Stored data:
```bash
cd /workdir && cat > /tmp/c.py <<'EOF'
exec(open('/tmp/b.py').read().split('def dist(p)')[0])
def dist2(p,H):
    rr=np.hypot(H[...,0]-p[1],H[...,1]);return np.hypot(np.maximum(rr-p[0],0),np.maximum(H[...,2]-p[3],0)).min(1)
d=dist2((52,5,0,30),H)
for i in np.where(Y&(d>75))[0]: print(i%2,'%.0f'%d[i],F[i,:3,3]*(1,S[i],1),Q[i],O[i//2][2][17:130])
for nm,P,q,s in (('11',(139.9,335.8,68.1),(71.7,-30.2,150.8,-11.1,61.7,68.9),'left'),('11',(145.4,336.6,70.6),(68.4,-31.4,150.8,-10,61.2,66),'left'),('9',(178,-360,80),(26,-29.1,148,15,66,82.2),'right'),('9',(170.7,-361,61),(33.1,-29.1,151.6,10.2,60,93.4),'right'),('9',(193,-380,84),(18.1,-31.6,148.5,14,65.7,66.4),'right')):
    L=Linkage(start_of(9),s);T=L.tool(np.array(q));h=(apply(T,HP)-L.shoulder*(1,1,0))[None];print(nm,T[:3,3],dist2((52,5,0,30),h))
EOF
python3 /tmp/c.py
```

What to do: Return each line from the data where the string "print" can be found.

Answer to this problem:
for i in np.where(Y&(d>75))[0]: print(i%2,'%.0f'%d[i],F[i,:3,3]*(1,S[i],1),Q[i],O[i//2][2][17:130])
    L=Linkage(start_of(9),s);T=L.tool(np.array(q));h=(apply(T,HP)-L.shoulder*(1,1,0))[None];print(nm,T[:3,3],dist2((52,5,0,30),h))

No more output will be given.